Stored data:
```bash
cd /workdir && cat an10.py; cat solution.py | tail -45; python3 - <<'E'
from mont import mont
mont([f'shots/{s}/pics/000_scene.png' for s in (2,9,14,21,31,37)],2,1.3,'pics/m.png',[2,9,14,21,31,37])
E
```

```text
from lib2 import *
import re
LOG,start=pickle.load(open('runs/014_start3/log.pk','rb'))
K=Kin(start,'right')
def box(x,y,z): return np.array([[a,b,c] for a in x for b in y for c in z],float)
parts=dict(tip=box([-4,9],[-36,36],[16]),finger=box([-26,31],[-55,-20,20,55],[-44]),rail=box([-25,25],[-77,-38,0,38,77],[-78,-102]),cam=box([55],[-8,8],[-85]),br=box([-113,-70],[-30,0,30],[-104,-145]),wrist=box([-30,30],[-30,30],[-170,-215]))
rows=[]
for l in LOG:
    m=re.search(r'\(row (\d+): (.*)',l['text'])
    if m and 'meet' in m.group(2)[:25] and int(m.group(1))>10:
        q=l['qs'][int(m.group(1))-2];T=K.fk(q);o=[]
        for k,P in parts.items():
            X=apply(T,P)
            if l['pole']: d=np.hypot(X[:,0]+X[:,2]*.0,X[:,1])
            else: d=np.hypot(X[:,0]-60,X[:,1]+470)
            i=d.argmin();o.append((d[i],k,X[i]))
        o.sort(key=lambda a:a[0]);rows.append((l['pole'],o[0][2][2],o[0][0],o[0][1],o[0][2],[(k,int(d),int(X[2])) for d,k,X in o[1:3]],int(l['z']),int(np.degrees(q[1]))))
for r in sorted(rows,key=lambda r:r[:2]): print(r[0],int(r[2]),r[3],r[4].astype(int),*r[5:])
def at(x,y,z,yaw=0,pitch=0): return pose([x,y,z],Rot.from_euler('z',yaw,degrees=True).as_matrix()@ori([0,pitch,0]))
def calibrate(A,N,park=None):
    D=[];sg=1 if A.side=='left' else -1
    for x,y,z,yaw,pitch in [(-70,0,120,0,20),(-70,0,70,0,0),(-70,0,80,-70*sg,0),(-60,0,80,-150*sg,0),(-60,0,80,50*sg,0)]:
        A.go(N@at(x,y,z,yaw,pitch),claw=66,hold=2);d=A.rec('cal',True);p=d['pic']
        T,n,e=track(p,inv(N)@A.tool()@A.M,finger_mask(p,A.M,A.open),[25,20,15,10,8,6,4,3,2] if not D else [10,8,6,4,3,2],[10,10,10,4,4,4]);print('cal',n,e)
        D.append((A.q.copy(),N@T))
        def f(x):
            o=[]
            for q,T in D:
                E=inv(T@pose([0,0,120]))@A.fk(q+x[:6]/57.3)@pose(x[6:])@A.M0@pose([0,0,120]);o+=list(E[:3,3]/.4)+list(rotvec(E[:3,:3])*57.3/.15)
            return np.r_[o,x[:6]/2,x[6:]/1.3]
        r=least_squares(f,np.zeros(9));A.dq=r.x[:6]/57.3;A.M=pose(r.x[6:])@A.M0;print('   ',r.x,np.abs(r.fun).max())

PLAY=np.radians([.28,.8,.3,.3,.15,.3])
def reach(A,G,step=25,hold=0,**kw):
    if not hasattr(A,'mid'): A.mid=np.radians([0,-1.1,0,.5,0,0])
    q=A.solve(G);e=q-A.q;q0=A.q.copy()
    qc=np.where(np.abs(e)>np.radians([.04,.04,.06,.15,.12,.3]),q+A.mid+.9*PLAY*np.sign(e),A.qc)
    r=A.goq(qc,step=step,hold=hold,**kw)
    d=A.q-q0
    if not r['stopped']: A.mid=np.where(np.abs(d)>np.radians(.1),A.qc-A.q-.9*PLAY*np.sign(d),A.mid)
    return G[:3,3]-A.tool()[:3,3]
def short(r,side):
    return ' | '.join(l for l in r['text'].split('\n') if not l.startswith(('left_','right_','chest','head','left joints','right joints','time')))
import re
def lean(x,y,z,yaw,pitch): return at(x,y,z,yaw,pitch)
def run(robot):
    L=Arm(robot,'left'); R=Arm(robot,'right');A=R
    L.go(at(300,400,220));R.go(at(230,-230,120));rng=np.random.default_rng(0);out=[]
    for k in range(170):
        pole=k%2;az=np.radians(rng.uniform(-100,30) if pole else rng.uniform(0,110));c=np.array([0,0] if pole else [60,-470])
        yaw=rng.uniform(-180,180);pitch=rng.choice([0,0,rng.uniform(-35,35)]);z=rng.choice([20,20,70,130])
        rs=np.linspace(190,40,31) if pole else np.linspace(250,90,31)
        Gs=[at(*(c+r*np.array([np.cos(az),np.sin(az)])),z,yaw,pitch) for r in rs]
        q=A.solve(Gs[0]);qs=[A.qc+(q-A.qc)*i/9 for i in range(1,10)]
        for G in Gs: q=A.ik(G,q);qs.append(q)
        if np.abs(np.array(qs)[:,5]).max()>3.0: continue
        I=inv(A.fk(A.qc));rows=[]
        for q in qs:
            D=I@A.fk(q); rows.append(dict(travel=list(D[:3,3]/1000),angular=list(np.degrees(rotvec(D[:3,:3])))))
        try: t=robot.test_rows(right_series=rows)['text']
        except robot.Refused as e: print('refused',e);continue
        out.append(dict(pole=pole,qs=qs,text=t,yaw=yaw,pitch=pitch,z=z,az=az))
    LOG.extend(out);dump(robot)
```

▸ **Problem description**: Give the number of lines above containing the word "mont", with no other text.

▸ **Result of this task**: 2